The final session of the conference was devoted to the outlook for biogas. Philipp Lucas of Future Biogas in the UK talked about the treatment of carbon emissions from biomethane production, how these emissions could not only be captured but also processed into a valuable industry product. Madeleine Alphen of ATEE touched upon pyrogasification, an alternative yet complementary method to AD for biogas production which would improve the variety of feedstocks and ultimately the supply of biogas.
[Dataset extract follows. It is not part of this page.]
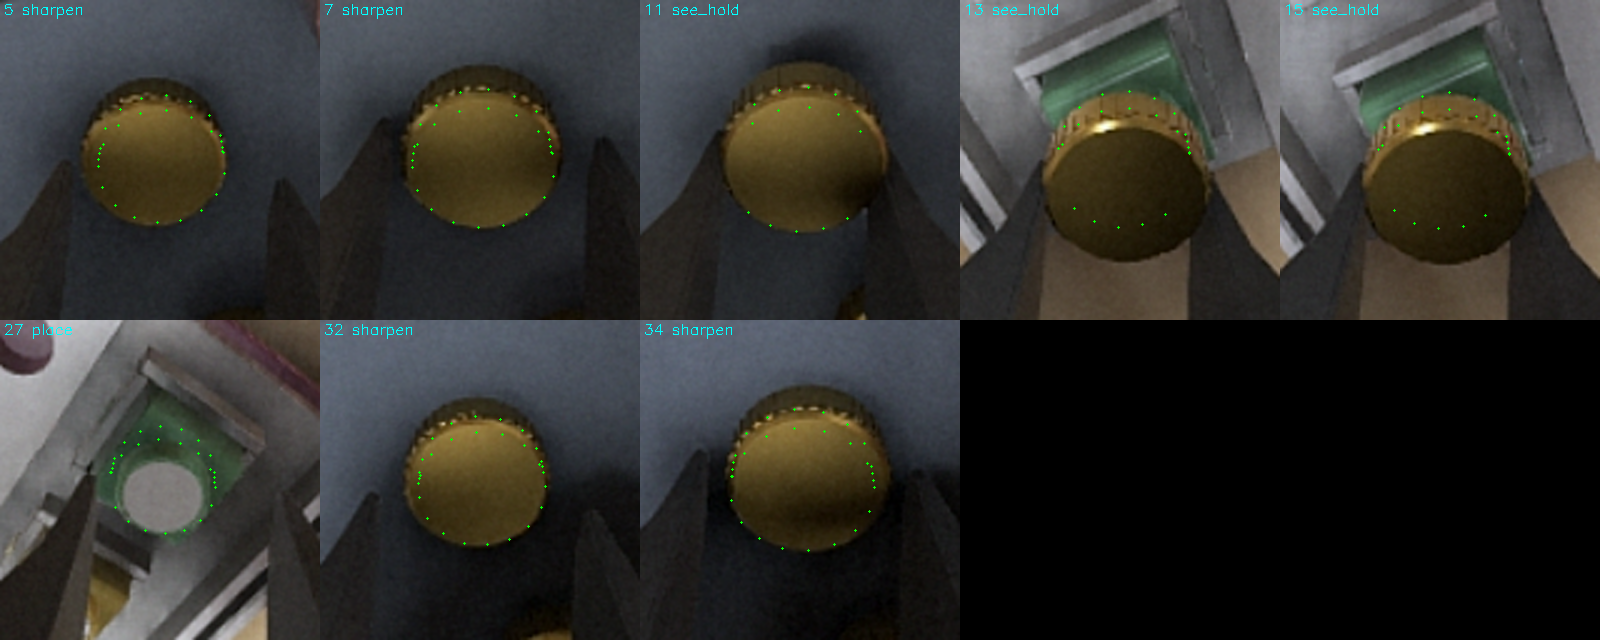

Hydrogen was also briefly touched upon in this final session - Steve Jones of Bayotech described the technology used to convert biomethane into hydrogen, and how this adds value given the versatility of hydrogen. Harman acknowledged the potential of hydrogen but noted that biogas was the dominant renewable gaseous energy carrier for the present.
Closing remarks were delivered by Philipp, paying tribute to Susanna Pflüger who recently announced her resignation as EBA Secretary-General; this came almost after a decade in this key role.
While the conference ended on Thursday evening, there was no rest for the weary; with biogas conventions in Remini and Berlin, as well as the COP26 in Glasgow to the end of November, now is the time for the biogas industry to shine. Although there was some frustration at the pace of progress, most participants agreed that the industry can do better with promoting biogas by identifying the externalities associated with production, as well as improving communications between all stakeholders whether they be the EU or farm cooperatives in the Nordic countryside.